As I gazed into the mirror, the eyes that met mine were full of life, bright green and catlike. My crimson hair trailed down my back and over my left shoulder, weaved loosely into knots and braids with various vibrantly coloured ribbons. Every pore had an aura of perfection, and it seemed I may have spent too much time with my makeup, though I had not touched it. I was beautiful in my silken robes of ivory, as they complimented my slim shape in what the Gods would have woen. Minerva smiled sadly upon me.
Beneath the flamboyancy of the robes stood Death. He was close to my heart and played havoc with my arteries like strings in a harpsichord. I may have been the beauty on the outside, but I was a raw beast within, clawing anxiously at the bars that entrapped me. As calloused as the leather on a lynx's hind, and diseased within. Cursed. I was to remain that way until I could find one to view me from a different perspective - someone who could venture further into the abyss than I.

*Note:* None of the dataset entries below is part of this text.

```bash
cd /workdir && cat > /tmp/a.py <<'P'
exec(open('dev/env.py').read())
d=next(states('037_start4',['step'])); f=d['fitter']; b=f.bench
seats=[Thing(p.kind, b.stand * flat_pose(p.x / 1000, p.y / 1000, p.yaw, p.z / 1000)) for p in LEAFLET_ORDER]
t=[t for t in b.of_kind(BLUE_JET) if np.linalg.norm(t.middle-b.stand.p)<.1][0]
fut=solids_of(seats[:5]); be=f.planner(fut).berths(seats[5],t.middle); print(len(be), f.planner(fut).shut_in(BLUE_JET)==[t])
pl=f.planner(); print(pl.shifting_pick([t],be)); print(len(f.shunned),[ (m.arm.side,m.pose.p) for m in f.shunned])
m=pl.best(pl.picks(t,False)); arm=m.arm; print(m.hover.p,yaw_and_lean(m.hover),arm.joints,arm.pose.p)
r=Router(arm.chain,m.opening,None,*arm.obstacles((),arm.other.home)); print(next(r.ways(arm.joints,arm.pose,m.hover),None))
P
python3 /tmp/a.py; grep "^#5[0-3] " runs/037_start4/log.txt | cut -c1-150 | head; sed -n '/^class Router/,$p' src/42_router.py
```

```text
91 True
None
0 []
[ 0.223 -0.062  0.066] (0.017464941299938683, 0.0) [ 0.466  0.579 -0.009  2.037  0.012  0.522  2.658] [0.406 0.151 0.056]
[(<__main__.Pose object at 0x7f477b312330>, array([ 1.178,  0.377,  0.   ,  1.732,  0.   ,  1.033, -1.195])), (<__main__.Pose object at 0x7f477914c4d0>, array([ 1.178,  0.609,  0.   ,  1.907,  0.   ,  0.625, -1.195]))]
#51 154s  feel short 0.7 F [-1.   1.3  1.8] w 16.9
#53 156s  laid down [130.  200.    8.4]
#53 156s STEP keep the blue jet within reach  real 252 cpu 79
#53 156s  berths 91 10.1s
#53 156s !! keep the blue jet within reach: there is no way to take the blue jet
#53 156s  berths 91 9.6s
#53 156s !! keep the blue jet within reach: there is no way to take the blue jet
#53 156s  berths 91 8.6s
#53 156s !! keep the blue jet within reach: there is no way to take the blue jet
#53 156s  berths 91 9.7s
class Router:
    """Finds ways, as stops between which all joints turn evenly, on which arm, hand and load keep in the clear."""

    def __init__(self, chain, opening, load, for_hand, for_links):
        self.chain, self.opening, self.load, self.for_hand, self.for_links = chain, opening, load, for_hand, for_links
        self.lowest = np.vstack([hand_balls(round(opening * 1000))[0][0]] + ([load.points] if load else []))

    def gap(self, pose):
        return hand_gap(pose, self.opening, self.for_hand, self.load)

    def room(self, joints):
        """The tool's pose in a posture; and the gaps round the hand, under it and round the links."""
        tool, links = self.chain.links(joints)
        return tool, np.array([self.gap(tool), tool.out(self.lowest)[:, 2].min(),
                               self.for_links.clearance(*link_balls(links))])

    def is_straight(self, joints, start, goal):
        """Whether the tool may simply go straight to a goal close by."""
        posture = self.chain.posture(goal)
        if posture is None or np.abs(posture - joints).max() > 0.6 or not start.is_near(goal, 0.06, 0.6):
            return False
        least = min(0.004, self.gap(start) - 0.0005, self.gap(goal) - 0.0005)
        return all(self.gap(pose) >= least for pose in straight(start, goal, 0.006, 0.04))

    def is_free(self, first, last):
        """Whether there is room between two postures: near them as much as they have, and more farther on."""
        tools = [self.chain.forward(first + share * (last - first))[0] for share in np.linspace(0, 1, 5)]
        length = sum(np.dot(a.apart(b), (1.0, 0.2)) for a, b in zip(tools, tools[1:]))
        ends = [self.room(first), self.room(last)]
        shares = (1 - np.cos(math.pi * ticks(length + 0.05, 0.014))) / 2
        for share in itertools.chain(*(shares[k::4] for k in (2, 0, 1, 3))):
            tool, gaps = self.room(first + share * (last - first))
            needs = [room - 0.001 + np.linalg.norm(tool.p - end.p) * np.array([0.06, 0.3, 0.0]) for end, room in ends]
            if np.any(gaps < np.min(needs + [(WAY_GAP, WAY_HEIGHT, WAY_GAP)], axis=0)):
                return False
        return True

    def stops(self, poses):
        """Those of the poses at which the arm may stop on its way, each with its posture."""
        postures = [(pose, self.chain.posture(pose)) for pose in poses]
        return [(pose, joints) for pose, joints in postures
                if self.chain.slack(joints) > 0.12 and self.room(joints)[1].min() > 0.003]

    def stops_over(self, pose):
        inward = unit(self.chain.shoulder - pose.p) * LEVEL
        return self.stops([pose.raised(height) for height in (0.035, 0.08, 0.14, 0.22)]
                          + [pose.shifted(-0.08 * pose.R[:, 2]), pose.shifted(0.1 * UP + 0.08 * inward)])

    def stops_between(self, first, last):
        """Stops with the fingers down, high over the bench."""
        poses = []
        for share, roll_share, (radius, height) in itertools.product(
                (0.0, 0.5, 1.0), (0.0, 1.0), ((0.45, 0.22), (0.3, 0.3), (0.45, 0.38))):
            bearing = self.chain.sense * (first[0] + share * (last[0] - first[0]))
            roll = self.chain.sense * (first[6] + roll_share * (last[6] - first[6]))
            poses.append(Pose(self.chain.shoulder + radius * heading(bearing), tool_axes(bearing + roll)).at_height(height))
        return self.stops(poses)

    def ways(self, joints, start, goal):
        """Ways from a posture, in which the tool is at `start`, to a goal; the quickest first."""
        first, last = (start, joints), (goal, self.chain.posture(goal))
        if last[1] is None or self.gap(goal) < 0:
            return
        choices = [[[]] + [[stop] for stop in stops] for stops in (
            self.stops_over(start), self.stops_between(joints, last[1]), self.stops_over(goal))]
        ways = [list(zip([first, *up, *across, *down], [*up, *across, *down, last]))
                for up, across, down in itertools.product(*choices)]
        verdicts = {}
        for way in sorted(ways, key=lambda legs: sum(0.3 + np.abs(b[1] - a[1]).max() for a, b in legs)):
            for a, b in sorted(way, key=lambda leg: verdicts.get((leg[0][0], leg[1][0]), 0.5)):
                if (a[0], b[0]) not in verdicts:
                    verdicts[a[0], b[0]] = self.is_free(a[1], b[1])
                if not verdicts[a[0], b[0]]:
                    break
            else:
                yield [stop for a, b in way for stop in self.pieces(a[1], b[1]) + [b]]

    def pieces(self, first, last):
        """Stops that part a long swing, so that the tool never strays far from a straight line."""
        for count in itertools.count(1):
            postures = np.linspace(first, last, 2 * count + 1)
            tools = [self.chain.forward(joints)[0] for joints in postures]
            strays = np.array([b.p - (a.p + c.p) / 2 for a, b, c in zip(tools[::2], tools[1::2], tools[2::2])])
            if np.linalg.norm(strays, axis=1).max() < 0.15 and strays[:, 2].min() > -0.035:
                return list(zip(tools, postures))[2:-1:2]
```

I'll stare long and hard into that same mirror another day. I'll see a horrendous outcast glaring back and I'll wish it upon myself that I could be the living goddess I had once been. But it would not happen. Will alone would never change the twisting, writhing scars on my face, nor the cloudiness of my one good eye and the gaping absence of the other. Fate would turn my exterior into that of a monster; it would churn my features until none could be recognised, change my once elegant fingers into raging talons and my cadaver into the forsaken temple it should have been. It would melt me, even after I realised the errors and redeemed myself for my crimes,
It will not all be bad though. For sure, my heart would soften, my harsh tone would meld into a melodious repertoire and Death would relinquish his grasp. Yes, guilt would still exist within, but good deeds would overrule. And when they came, I would be ready. I would let them judge me - whether I should be condemned or exalted would be their choice. ,any a burden would be lifted, and the once innocent disaster would be free once more.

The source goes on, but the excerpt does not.